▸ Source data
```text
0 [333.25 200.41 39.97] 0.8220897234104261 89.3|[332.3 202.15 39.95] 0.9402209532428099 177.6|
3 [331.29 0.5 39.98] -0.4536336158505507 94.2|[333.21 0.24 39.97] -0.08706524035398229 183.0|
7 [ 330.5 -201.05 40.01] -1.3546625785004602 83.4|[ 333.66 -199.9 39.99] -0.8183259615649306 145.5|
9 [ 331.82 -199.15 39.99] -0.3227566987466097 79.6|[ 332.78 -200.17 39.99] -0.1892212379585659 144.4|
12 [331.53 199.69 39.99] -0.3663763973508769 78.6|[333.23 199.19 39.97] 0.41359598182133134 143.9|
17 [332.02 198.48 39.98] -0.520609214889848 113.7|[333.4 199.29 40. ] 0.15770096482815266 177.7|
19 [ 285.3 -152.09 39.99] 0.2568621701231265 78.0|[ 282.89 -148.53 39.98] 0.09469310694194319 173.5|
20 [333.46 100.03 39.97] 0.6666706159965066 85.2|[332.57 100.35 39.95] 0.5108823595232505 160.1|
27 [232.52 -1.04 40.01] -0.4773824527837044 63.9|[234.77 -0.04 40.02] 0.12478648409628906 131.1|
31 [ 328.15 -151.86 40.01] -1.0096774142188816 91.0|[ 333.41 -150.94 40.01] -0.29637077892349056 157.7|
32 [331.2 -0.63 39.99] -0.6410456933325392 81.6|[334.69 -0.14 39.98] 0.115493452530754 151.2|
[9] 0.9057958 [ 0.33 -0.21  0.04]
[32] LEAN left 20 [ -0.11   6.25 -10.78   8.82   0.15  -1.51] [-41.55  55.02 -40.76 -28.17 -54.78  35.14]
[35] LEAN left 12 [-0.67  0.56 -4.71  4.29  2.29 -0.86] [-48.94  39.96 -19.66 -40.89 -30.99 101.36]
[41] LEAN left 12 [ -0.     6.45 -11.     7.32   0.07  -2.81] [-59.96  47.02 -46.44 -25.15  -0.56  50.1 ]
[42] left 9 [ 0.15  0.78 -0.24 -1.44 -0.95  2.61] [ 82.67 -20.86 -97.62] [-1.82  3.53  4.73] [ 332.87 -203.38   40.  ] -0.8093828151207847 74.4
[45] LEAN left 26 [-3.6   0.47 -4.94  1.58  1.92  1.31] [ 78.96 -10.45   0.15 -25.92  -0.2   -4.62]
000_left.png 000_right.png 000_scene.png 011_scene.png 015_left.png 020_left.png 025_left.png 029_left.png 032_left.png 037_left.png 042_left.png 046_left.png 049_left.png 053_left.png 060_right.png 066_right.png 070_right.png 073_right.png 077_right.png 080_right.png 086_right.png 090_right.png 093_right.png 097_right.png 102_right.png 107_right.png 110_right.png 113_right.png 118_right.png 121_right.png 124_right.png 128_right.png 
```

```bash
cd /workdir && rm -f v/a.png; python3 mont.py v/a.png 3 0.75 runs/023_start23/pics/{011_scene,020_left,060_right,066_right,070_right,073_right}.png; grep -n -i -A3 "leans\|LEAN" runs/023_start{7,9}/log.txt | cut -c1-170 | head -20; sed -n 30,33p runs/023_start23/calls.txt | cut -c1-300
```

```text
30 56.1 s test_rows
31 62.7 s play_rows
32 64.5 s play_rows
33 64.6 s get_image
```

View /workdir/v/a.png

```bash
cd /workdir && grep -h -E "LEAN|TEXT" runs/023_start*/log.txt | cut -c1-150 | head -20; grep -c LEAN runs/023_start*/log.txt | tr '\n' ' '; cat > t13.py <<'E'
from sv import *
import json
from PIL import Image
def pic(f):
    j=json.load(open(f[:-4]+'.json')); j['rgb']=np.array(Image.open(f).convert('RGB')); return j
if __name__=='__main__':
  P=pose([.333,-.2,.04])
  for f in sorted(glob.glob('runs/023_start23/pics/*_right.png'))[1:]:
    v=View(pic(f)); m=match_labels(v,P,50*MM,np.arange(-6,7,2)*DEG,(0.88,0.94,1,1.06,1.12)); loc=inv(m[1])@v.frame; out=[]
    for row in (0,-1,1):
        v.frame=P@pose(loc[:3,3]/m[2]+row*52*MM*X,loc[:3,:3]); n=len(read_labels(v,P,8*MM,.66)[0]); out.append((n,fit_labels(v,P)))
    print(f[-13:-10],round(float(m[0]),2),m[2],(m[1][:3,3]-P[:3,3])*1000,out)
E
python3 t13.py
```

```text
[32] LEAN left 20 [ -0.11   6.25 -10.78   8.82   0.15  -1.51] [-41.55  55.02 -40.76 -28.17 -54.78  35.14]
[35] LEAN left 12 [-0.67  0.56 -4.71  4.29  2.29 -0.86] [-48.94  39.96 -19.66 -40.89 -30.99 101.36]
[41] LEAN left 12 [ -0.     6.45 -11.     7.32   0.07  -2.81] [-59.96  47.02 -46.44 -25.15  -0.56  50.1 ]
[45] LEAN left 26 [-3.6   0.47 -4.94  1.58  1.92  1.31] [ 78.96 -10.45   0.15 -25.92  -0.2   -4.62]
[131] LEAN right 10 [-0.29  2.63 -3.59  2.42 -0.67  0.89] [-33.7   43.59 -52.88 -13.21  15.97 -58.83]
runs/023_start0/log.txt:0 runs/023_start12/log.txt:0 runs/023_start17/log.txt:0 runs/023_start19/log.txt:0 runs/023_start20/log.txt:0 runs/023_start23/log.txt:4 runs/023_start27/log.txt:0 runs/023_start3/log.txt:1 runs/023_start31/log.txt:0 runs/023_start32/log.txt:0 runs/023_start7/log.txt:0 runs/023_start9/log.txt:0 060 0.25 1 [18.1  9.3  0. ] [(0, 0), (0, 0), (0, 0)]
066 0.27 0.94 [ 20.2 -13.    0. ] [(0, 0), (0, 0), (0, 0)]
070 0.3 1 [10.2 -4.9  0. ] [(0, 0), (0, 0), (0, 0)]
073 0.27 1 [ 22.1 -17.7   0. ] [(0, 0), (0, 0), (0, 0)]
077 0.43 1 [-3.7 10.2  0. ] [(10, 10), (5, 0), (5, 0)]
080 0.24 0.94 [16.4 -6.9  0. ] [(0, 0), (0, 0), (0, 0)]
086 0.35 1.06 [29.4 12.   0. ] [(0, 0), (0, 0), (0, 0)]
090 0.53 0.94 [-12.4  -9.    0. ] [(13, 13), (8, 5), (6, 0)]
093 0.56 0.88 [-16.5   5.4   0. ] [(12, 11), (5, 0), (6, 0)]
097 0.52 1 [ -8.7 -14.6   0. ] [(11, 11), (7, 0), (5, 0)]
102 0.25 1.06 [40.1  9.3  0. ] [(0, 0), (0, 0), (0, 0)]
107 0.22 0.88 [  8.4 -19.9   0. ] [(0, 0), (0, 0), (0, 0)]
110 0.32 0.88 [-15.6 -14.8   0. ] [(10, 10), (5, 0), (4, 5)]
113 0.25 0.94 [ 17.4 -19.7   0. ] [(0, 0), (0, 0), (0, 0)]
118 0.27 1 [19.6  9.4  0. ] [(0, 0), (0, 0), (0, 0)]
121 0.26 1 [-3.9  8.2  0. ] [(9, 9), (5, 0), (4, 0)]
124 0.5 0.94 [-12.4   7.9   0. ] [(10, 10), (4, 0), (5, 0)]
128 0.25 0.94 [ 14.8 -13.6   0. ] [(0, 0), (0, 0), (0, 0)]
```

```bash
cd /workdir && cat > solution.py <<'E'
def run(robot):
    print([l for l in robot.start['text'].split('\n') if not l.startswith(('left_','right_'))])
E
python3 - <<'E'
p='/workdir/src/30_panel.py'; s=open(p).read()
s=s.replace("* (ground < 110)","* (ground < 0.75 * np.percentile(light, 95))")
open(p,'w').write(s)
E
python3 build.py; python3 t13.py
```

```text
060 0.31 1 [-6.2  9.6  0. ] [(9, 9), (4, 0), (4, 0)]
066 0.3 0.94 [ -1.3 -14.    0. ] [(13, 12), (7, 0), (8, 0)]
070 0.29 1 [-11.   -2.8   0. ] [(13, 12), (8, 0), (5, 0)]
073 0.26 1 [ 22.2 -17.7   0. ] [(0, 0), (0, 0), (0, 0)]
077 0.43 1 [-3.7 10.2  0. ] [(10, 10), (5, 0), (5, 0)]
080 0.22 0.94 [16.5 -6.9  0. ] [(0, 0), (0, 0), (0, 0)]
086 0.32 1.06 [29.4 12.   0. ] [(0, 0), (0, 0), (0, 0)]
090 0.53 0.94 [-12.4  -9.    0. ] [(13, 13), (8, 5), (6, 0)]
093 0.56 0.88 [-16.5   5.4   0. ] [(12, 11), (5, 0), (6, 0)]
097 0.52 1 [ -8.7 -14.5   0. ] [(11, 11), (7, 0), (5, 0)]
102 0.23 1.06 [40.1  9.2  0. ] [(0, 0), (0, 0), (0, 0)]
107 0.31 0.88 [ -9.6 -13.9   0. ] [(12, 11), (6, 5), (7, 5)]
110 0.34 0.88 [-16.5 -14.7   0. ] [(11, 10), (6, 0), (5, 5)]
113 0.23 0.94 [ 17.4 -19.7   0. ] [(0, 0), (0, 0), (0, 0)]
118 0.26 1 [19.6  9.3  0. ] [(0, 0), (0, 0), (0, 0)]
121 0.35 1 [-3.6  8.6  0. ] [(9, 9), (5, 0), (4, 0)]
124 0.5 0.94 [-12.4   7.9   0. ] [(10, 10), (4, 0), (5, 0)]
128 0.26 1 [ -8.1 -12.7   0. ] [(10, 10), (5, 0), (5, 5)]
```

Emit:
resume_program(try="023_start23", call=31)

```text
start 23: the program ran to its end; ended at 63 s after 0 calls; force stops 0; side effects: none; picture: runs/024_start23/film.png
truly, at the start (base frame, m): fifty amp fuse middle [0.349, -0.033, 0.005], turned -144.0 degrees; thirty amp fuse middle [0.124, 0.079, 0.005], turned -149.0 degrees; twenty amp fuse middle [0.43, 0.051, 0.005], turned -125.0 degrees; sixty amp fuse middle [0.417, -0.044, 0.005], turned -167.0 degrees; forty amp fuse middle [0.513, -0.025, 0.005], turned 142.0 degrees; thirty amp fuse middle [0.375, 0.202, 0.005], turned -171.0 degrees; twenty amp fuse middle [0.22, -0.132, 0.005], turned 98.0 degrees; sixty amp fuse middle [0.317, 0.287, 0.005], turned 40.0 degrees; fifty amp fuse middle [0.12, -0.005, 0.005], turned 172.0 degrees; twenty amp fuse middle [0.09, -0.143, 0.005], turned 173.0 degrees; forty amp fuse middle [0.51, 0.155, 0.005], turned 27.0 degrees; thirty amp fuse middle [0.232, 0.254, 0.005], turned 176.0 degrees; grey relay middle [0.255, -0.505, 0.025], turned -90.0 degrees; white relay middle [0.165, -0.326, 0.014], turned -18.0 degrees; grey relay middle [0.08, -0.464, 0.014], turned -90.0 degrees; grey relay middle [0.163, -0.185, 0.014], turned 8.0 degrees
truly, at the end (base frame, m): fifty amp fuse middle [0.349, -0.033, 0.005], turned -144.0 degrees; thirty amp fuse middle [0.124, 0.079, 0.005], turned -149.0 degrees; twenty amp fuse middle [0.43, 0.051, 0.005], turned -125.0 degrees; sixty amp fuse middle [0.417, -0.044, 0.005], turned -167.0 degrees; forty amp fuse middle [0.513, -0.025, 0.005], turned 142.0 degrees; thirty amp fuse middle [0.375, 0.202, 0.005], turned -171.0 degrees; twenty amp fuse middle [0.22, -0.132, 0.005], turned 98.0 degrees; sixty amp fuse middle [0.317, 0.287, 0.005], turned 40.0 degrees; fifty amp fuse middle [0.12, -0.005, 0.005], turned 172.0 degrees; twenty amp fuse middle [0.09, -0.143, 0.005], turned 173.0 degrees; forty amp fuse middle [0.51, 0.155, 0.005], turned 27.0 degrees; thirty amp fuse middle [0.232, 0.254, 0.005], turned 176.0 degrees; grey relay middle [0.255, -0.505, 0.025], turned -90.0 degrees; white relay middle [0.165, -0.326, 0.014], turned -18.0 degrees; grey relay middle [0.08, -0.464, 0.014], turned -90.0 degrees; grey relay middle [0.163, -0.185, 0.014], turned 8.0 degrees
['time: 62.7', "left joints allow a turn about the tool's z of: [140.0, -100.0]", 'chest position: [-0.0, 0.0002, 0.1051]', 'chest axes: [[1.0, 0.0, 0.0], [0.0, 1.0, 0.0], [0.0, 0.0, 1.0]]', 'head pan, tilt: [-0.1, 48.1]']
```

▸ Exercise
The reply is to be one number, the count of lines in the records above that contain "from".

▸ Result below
2